On February 3, 2023, the FDA approved a new indication for sacituzumab govitecan-hziy (Trodelvy; Gilead Sciences), a Trop-2–directed antibody–drug conjugate (ADC), in patients with unresectable locally advanced or metastatic hormone receptor (HR)-positive, human epidermal growth factor receptor 2 (HER2)-negative (immunohistochemistry [IHC] 0, IHC 1+, or IHC 2+/in situ hybridization–) breast cancer who have received endocrine-based therapy and ≥2 additional systemic therapies for metastatic disease. The FDA granted this application priority review.
The National Comprehensive Cancer Network now recommends sacituzumab govitecan as a category 1, preferred treatment for metastatic HR-positive, HER2-negative breast cancer, as defined in their Clinical Practice Guidelines in Oncology for breast cancer.

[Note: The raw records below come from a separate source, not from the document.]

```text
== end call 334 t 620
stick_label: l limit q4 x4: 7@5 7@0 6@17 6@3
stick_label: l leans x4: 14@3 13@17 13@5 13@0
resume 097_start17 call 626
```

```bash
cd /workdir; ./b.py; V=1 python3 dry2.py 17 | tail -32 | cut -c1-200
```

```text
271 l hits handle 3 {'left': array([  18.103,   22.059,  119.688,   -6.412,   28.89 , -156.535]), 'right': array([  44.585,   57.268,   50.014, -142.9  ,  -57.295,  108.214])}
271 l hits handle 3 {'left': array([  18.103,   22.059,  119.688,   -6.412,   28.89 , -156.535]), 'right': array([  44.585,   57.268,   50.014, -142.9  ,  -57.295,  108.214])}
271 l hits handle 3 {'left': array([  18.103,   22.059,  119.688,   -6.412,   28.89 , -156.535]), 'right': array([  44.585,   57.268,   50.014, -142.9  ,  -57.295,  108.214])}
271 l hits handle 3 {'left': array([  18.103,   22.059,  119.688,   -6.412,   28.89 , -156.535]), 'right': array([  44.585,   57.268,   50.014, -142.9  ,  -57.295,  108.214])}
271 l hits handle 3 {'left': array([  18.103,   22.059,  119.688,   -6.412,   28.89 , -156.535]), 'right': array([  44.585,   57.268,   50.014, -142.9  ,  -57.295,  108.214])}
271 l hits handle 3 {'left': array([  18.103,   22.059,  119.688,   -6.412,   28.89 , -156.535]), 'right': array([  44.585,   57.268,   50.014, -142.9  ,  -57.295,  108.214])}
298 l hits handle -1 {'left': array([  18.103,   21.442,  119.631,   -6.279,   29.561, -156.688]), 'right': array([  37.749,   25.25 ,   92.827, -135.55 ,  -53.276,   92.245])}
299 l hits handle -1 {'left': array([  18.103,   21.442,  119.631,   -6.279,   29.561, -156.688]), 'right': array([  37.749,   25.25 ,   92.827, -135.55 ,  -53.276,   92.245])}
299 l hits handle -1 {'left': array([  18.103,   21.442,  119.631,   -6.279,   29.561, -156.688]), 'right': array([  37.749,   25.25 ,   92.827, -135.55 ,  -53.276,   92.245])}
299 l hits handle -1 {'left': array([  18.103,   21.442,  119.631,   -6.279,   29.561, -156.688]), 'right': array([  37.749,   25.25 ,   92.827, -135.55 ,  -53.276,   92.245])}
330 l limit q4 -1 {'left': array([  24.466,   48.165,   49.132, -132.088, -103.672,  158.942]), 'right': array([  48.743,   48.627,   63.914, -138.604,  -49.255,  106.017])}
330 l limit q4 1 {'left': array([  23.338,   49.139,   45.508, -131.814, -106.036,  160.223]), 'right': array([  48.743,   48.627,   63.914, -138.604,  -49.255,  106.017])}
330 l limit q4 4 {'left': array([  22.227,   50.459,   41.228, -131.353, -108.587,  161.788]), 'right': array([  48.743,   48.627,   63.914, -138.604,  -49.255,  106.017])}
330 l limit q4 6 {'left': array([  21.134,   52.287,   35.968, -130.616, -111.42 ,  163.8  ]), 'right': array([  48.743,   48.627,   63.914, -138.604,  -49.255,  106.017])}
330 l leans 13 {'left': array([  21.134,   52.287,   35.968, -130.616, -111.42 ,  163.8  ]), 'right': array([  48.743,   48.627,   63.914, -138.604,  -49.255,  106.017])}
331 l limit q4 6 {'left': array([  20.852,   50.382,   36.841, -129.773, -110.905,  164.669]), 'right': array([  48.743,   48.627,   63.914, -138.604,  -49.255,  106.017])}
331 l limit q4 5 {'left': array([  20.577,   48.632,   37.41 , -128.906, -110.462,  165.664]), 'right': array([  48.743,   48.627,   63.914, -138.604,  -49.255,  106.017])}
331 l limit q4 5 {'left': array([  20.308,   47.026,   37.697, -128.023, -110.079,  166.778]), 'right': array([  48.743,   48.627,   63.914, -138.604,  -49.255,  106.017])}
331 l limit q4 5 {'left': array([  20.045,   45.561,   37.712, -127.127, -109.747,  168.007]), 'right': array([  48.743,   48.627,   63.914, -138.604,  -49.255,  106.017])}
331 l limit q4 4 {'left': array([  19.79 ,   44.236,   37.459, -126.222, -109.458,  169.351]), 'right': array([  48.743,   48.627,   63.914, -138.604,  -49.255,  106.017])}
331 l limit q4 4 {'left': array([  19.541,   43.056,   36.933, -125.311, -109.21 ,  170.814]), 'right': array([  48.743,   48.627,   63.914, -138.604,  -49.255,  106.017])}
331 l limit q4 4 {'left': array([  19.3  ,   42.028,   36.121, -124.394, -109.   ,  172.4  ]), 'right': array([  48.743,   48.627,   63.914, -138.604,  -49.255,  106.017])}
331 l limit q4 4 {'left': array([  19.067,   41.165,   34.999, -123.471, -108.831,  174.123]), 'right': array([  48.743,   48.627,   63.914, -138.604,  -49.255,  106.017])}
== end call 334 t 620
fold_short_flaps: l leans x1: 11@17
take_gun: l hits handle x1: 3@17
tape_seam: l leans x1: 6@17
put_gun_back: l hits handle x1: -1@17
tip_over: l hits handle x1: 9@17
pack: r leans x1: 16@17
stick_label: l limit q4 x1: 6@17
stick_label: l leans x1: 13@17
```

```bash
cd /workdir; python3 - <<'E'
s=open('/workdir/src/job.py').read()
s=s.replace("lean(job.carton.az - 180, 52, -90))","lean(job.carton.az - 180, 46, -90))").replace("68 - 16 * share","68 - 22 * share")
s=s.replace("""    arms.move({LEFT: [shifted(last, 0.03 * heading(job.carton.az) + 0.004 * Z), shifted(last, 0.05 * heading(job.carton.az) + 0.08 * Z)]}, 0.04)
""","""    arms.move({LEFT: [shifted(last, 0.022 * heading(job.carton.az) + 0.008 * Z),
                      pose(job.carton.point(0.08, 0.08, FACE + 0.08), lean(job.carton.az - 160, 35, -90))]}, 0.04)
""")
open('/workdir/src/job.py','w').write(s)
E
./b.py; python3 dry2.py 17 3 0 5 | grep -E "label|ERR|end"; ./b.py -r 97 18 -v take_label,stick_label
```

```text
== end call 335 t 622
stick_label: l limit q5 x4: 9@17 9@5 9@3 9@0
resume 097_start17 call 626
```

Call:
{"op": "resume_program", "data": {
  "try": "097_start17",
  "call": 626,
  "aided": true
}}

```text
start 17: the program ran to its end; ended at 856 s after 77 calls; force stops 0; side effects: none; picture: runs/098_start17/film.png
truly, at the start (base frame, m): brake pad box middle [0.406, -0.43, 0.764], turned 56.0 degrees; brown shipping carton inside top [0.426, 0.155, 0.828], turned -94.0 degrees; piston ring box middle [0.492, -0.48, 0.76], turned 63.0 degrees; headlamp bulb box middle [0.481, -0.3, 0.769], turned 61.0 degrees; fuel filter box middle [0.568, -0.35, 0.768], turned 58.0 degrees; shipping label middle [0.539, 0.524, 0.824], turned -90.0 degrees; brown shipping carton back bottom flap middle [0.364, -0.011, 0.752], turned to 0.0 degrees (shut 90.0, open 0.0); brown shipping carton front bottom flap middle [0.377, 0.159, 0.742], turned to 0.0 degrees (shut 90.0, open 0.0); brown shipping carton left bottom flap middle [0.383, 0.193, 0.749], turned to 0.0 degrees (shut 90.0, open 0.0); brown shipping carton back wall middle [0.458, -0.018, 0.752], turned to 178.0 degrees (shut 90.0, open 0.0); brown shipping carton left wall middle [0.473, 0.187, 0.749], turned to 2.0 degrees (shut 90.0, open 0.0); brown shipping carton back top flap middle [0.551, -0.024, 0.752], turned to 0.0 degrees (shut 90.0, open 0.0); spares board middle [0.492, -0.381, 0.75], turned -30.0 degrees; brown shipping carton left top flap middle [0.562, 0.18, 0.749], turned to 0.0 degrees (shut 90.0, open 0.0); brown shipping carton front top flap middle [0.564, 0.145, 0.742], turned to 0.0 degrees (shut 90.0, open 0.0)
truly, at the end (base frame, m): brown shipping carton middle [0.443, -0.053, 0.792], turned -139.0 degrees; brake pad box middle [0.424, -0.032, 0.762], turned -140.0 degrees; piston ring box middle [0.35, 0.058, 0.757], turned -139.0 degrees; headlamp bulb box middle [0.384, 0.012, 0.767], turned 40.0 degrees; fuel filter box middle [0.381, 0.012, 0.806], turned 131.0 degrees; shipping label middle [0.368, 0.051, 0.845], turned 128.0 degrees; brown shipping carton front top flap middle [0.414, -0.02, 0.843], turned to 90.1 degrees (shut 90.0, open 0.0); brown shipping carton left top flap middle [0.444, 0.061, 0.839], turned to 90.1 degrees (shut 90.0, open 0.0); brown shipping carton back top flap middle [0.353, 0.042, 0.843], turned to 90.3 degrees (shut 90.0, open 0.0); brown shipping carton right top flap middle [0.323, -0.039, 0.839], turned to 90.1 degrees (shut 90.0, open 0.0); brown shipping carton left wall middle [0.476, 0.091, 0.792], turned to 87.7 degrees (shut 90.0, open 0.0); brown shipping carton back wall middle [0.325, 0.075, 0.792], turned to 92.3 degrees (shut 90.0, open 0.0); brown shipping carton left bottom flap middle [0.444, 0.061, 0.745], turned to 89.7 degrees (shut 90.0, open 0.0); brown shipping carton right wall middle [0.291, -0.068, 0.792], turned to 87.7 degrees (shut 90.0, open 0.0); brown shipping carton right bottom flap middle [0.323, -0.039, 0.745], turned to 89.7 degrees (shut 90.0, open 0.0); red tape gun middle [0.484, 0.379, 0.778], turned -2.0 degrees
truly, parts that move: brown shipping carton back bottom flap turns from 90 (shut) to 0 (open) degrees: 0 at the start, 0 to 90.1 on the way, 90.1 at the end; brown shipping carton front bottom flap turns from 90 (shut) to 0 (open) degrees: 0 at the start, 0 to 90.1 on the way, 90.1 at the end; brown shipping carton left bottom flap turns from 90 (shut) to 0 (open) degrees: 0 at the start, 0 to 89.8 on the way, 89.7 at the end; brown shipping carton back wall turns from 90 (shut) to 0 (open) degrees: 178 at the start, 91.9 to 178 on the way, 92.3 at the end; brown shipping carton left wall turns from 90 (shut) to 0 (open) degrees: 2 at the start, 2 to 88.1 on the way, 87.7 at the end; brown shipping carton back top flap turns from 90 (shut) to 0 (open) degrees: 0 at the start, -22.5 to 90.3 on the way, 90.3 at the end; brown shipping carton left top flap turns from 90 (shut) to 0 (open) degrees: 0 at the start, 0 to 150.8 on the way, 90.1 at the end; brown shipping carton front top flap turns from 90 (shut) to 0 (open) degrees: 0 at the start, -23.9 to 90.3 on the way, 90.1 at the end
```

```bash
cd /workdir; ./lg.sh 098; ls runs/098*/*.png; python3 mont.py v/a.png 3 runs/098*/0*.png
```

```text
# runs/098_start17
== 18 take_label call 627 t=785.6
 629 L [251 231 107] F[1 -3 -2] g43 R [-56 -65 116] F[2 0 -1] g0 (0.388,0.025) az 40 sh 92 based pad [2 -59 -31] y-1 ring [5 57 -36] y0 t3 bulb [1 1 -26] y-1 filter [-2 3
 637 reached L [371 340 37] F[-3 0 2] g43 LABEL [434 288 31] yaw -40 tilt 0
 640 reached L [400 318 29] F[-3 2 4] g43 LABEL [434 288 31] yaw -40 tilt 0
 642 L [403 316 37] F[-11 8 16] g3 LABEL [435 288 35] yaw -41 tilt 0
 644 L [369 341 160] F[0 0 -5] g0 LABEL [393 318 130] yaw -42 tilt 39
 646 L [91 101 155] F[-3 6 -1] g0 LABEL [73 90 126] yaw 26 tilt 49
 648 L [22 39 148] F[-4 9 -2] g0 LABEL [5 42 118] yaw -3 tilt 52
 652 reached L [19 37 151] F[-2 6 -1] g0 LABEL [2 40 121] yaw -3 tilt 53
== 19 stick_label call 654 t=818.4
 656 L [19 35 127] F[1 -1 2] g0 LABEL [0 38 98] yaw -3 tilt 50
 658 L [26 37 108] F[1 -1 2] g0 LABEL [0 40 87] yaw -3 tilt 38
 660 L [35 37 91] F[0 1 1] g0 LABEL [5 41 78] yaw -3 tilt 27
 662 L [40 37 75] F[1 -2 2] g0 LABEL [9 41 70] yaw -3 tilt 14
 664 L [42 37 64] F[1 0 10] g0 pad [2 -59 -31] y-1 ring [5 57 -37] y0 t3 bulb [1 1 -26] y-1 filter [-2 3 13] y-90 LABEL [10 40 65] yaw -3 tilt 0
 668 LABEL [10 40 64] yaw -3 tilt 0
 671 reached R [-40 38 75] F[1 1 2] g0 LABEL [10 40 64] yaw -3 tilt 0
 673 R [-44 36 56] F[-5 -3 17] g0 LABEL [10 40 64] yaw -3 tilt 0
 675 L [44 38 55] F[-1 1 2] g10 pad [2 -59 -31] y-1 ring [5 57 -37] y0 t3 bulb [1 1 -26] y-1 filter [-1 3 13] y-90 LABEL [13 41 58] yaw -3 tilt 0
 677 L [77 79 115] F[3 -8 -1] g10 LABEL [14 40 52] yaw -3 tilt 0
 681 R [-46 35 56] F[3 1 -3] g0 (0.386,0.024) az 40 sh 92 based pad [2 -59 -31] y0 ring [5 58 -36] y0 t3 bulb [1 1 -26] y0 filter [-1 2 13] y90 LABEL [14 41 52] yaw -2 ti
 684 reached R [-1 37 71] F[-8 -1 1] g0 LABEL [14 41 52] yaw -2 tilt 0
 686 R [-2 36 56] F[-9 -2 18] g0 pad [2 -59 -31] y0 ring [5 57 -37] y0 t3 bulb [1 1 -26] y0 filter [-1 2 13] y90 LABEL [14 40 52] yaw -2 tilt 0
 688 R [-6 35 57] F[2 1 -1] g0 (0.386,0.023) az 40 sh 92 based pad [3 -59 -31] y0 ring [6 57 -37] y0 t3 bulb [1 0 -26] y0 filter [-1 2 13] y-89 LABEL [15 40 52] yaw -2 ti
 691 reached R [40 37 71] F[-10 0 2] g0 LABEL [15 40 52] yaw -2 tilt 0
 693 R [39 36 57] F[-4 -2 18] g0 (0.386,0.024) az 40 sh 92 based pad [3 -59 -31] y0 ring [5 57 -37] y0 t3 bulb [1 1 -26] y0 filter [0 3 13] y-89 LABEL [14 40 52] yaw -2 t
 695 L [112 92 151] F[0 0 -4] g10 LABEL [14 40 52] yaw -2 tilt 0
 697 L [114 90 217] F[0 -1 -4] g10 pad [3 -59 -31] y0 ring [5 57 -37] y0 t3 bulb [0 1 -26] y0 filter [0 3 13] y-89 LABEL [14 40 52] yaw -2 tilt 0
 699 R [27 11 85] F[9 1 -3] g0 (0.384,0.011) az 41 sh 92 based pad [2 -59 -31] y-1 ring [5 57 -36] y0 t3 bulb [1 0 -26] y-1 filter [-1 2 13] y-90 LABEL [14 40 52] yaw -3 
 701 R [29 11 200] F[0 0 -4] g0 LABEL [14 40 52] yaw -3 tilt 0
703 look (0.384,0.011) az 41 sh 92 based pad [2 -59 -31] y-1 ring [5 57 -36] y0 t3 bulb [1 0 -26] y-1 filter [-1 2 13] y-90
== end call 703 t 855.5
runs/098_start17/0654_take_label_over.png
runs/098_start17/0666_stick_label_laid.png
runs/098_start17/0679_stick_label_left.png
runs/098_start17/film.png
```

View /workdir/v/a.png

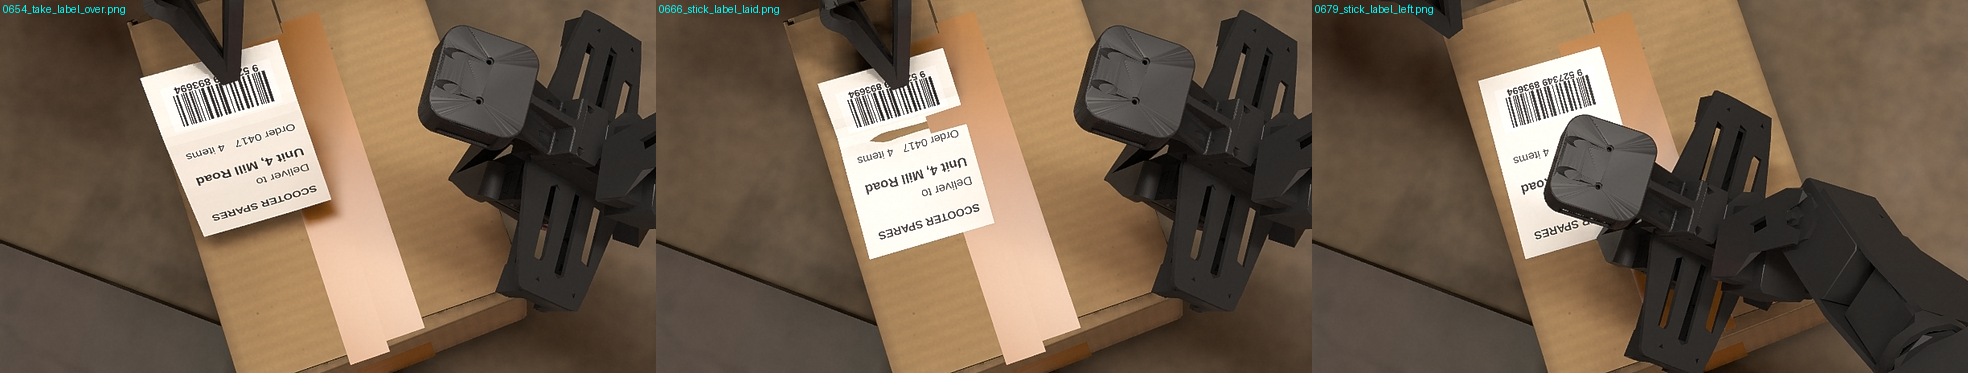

Sacituzumab govitecan was previously approved for the treatment of patients with locally advanced or metastatic urothelial cancer who previously received platinum-containing chemotherapy and a PD-1 or a PD-L1 inhibitor and for the treatment of patients with unresectable or metastatic triple-negative breast cancer who previously received ≥2 systemic therapies (≥1 for metastatic disease).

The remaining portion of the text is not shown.